The risk of automation is not evenly distributed. Jobs that are routine, repetitive, and based on clear rules — such as document processing, image-based quality control, or structured customer support — are at the highest risk. In factories, collaborative robots now handle precision assembly; in banks, AI systems assess loan applications in seconds, not days. In the service sector, multilingual chatbots can manage customer interactions with consistent accuracy — without fatigue or performance variation.
However, the risk also extends to high-cognitive fields. AI not only helps medical experts in analyzing radiology images, but is also used to filter clinical literature and suggest diagnoses based on big data. In law, AI tools can review thousands of case documents in a short time to identify relevant precedents. Creative fields are not immune either: generative models now produce text, illustrations, and audio that meet basic commercial needs — although they still depend on human instructions and final editing.
A frequently cited study from the University of Oxford estimates that 47% of jobs in the United States are at high risk due to automation; however, this figure refers to *technical possibility*, not economic or social probability. In countries like Malaysia, the risk is not solely from the level of automation, but from the imbalance between the speed of technological change and the pace of adjustment in education systems and worker protection.
New Jobs in the AI Era
History shows that technology does not only eliminate jobs — it creates new ones, often with higher skill requirements. The digital revolution gave rise to roles such as data analysts and mobile app developers. In the AI era, new roles such as prompt engineers, algorithm ethics experts, AI compliance officers, and language model trainers have emerged. There is also a new demand for 'green collar workers' — a combination of AI technical skills with specific knowledge such as environmental sustainability or public health.
The International Labour Organization (ILO) emphasizes that jobs requiring empathy, ethical judgment, and direct human interaction — such as in caregiving, early childhood education, and psychosocial support — tend to be more resistant to automation.

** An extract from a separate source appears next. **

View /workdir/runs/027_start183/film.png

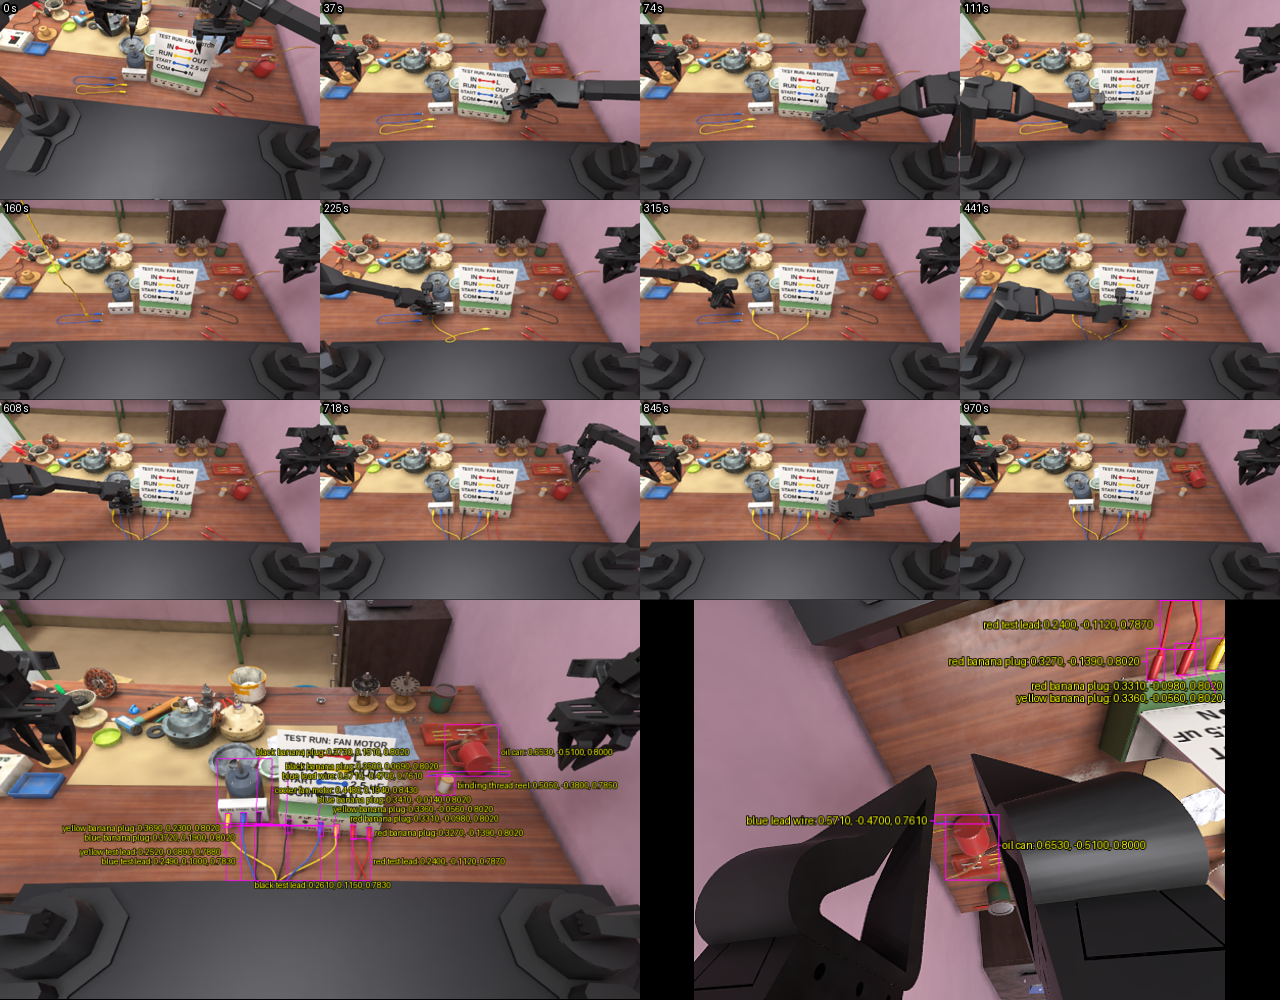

Demand for skills in data science, machine learning, and cybersecurity will continue to grow. However, the difference this time is that many of these new jobs did not exist in their current form ten years ago — hence, the main skills are not just what one knows, but how one learns, adapts, and applies knowledge in new contexts.
Role of Government and Educational Institutions
Facing this shift requires integrated action — not just technical reactions, but deliberate social and educational strategies. Governments need to strengthen training programs focused on transversal skills: problem-solving, critical thinking, interdisciplinary communication, and data literacy. Programs such as SkillsFuture in Singapore and project-based approaches in Finland show that 21st-century education should train people to *work with* smart systems, not compete with them.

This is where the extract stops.